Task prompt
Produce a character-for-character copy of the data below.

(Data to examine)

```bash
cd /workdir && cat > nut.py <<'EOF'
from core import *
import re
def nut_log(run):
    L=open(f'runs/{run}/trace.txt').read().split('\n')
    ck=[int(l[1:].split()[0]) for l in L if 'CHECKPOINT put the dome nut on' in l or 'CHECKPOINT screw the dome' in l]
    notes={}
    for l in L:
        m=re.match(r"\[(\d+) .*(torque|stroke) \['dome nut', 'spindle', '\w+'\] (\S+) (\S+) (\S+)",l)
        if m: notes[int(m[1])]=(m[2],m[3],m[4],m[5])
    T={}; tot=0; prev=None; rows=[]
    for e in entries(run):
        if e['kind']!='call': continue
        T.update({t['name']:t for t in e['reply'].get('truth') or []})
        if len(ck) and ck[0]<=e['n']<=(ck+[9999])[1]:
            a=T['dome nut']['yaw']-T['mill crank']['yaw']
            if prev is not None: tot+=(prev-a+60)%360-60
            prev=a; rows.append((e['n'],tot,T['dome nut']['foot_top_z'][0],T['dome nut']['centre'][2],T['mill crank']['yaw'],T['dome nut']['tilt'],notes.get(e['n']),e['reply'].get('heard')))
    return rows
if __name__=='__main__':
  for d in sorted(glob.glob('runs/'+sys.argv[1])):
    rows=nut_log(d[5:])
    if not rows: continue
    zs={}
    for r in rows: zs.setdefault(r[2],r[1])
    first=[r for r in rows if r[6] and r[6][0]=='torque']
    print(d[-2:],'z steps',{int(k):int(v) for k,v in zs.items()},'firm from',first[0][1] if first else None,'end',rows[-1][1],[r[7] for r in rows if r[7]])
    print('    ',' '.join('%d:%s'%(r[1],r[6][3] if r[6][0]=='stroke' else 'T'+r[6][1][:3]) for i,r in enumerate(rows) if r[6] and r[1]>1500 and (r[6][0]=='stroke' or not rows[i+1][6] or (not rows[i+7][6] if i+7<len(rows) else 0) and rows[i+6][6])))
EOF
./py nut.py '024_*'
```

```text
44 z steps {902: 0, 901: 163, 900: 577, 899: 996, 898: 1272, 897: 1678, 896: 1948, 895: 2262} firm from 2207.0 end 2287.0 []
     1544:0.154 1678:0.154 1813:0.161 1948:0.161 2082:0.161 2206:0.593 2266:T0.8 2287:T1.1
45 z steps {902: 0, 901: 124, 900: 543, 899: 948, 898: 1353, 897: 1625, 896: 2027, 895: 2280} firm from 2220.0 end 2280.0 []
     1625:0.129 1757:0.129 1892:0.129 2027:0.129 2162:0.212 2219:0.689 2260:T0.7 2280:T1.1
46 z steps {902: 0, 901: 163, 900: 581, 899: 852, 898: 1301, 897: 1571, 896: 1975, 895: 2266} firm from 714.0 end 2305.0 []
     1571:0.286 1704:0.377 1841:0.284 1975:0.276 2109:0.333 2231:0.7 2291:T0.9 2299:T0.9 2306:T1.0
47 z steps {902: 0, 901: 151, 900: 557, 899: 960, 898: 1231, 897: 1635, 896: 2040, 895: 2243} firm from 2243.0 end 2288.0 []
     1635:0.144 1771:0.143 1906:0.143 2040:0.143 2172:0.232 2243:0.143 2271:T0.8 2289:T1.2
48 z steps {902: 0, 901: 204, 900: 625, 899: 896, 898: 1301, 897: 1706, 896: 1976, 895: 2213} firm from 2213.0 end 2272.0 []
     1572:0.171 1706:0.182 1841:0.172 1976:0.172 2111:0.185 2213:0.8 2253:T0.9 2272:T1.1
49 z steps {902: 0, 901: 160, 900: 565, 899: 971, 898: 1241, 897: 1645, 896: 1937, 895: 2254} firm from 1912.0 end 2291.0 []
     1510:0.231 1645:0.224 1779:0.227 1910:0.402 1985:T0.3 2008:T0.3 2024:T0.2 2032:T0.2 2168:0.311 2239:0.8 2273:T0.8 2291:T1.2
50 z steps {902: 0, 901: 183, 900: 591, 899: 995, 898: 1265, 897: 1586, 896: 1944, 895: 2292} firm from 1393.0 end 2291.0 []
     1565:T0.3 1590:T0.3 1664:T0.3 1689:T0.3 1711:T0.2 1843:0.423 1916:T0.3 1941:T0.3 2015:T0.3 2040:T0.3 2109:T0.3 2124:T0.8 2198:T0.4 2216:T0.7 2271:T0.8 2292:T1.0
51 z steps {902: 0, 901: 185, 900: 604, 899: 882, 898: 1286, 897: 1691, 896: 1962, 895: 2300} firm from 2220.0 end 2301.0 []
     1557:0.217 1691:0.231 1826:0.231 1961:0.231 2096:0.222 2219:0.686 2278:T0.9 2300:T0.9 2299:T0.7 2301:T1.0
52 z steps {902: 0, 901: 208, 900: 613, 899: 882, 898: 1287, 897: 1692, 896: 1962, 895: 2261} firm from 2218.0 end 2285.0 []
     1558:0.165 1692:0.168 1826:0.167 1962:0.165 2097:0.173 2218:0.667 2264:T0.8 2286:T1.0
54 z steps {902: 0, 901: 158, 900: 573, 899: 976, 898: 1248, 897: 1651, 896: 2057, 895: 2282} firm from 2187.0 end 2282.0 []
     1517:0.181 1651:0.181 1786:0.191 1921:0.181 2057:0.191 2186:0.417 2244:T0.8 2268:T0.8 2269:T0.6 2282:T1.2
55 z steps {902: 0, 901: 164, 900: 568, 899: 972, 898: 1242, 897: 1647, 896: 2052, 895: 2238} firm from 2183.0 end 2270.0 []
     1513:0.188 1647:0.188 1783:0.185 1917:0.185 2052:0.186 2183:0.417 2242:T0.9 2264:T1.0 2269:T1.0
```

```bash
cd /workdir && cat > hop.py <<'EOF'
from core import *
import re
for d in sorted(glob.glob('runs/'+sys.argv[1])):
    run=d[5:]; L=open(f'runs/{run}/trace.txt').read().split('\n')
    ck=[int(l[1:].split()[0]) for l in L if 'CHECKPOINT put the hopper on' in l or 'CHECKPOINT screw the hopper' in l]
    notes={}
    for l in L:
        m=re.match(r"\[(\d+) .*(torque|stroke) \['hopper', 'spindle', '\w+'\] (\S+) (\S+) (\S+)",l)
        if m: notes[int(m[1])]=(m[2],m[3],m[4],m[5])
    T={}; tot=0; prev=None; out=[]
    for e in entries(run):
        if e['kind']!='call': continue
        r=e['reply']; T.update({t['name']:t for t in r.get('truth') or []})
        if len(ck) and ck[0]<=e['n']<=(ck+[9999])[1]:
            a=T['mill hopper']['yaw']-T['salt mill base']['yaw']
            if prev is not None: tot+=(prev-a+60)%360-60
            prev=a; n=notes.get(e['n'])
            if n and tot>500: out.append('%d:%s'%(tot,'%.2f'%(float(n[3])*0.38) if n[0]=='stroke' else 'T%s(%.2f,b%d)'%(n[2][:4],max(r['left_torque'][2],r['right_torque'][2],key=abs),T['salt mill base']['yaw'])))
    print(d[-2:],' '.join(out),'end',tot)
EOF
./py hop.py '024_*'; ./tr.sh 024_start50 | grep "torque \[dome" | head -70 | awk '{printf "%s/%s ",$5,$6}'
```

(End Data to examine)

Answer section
```bash
cd /workdir && cat > nut.py <<'EOF'
from core import *
import re
def nut_log(run):
    L=open(f'runs/{run}/trace.txt').read().split('\n')
    ck=[int(l[1:].split()[0]) for l in L if 'CHECKPOINT put the dome nut on' in l or 'CHECKPOINT screw the dome' in l]
    notes={}
    for l in L:
        m=re.match(r"\[(\d+) .*(torque|stroke) \['dome nut', 'spindle', '\w+'\] (\S+) (\S+) (\S+)",l)
        if m: notes[int(m[1])]=(m[2],m[3],m[4],m[5])
    T={}; tot=0; prev=None; rows=[]
    for e in entries(run):
        if e['kind']!='call': continue
        T.update({t['name']:t for t in e['reply'].get('truth') or []})
        if len(ck) and ck[0]<=e['n']<=(ck+[9999])[1]:
            a=T['dome nut']['yaw']-T['mill crank']['yaw']
            if prev is not None: tot+=(prev-a+60)%360-60
            prev=a; rows.append((e['n'],tot,T['dome nut']['foot_top_z'][0],T['dome nut']['centre'][2],T['mill crank']['yaw'],T['dome nut']['tilt'],notes.get(e['n']),e['reply'].get('heard')))
    return rows
if __name__=='__main__':
  for d in sorted(glob.glob('runs/'+sys.argv[1])):
    rows=nut_log(d[5:])
    if not rows: continue
    zs={}
    for r in rows: zs.setdefault(r[2],r[1])
    first=[r for r in rows if r[6] and r[6][0]=='torque']
    print(d[-2:],'z steps',{int(k):int(v) for k,v in zs.items()},'firm from',first[0][1] if first else None,'end',rows[-1][1],[r[7] for r in rows if r[7]])
    print('    ',' '.join('%d:%s'%(r[1],r[6][3] if r[6][0]=='stroke' else 'T'+r[6][1][:3]) for i,r in enumerate(rows) if r[6] and r[1]>1500 and (r[6][0]=='stroke' or not rows[i+1][6] or (not rows[i+7][6] if i+7<len(rows) else 0) and rows[i+6][6])))
EOF
./py nut.py '024_*'
```

```text
44 z steps {902: 0, 901: 163, 900: 577, 899: 996, 898: 1272, 897: 1678, 896: 1948, 895: 2262} firm from 2207.0 end 2287.0 []
     1544:0.154 1678:0.154 1813:0.161 1948:0.161 2082:0.161 2206:0.593 2266:T0.8 2287:T1.1
45 z steps {902: 0, 901: 124, 900: 543, 899: 948, 898: 1353, 897: 1625, 896: 2027, 895: 2280} firm from 2220.0 end 2280.0 []
     1625:0.129 1757:0.129 1892:0.129 2027:0.129 2162:0.212 2219:0.689 2260:T0.7 2280:T1.1
46 z steps {902: 0, 901: 163, 900: 581, 899: 852, 898: 1301, 897: 1571, 896: 1975, 895: 2266} firm from 714.0 end 2305.0 []
     1571:0.286 1704:0.377 1841:0.284 1975:0.276 2109:0.333 2231:0.7 2291:T0.9 2299:T0.9 2306:T1.0
47 z steps {902: 0, 901: 151, 900: 557, 899: 960, 898: 1231, 897: 1635, 896: 2040, 895: 2243} firm from 2243.0 end 2288.0 []
     1635:0.144 1771:0.143 1906:0.143 2040:0.143 2172:0.232 2243:0.143 2271:T0.8 2289:T1.2
48 z steps {902: 0, 901: 204, 900: 625, 899: 896, 898: 1301, 897: 1706, 896: 1976, 895: 2213} firm from 2213.0 end 2272.0 []
     1572:0.171 1706:0.182 1841:0.172 1976:0.172 2111:0.185 2213:0.8 2253:T0.9 2272:T1.1
49 z steps {902: 0, 901: 160, 900: 565, 899: 971, 898: 1241, 897: 1645, 896: 1937, 895: 2254} firm from 1912.0 end 2291.0 []
     1510:0.231 1645:0.224 1779:0.227 1910:0.402 1985:T0.3 2008:T0.3 2024:T0.2 2032:T0.2 2168:0.311 2239:0.8 2273:T0.8 2291:T1.2
50 z steps {902: 0, 901: 183, 900: 591, 899: 995, 898: 1265, 897: 1586, 896: 1944, 895: 2292} firm from 1393.0 end 2291.0 []
     1565:T0.3 1590:T0.3 1664:T0.3 1689:T0.3 1711:T0.2 1843:0.423 1916:T0.3 1941:T0.3 2015:T0.3 2040:T0.3 2109:T0.3 2124:T0.8 2198:T0.4 2216:T0.7 2271:T0.8 2292:T1.0
51 z steps {902: 0, 901: 185, 900: 604, 899: 882, 898: 1286, 897: 1691, 896: 1962, 895: 2300} firm from 2220.0 end 2301.0 []
     1557:0.217 1691:0.231 1826:0.231 1961:0.231 2096:0.222 2219:0.686 2278:T0.9 2300:T0.9 2299:T0.7 2301:T1.0
52 z steps {902: 0, 901: 208, 900: 613, 899: 882, 898: 1287, 897: 1692, 896: 1962, 895: 2261} firm from 2218.0 end 2285.0 []
     1558:0.165 1692:0.168 1826:0.167 1962:0.165 2097:0.173 2218:0.667 2264:T0.8 2286:T1.0
54 z steps {902: 0, 901: 158, 900: 573, 899: 976, 898: 1248, 897: 1651, 896: 2057, 895: 2282} firm from 2187.0 end 2282.0 []
     1517:0.181 1651:0.181 1786:0.191 1921:0.181 2057:0.191 2186:0.417 2244:T0.8 2268:T0.8 2269:T0.6 2282:T1.2
55 z steps {902: 0, 901: 164, 900: 568, 899: 972, 898: 1242, 897: 1647, 896: 2052, 895: 2238} firm from 2183.0 end 2270.0 []
     1513:0.188 1647:0.188 1783:0.185 1917:0.185 2052:0.186 2183:0.417 2242:T0.9 2264:T1.0 2269:T1.0
```

```bash
cd /workdir && cat > hop.py <<'EOF'
from core import *
import re
for d in sorted(glob.glob('runs/'+sys.argv[1])):
    run=d[5:]; L=open(f'runs/{run}/trace.txt').read().split('\n')
    ck=[int(l[1:].split()[0]) for l in L if 'CHECKPOINT put the hopper on' in l or 'CHECKPOINT screw the hopper' in l]
    notes={}
    for l in L:
        m=re.match(r"\[(\d+) .*(torque|stroke) \['hopper', 'spindle', '\w+'\] (\S+) (\S+) (\S+)",l)
        if m: notes[int(m[1])]=(m[2],m[3],m[4],m[5])
    T={}; tot=0; prev=None; out=[]
    for e in entries(run):
        if e['kind']!='call': continue
        r=e['reply']; T.update({t['name']:t for t in r.get('truth') or []})
        if len(ck) and ck[0]<=e['n']<=(ck+[9999])[1]:
            a=T['mill hopper']['yaw']-T['salt mill base']['yaw']
            if prev is not None: tot+=(prev-a+60)%360-60
            prev=a; n=notes.get(e['n'])
            if n and tot>500: out.append('%d:%s'%(tot,'%.2f'%(float(n[3])*0.38) if n[0]=='stroke' else 'T%s(%.2f,b%d)'%(n[2][:4],max(r['left_torque'][2],r['right_torque'][2],key=abs),T['salt mill base']['yaw'])))
    print(d[-2:],' '.join(out),'end',tot)
EOF
./py hop.py '024_*'; ./tr.sh 024_start50 | grep "torque \[dome" | head -70 | awk '{printf "%s/%s ",$5,$6}'
```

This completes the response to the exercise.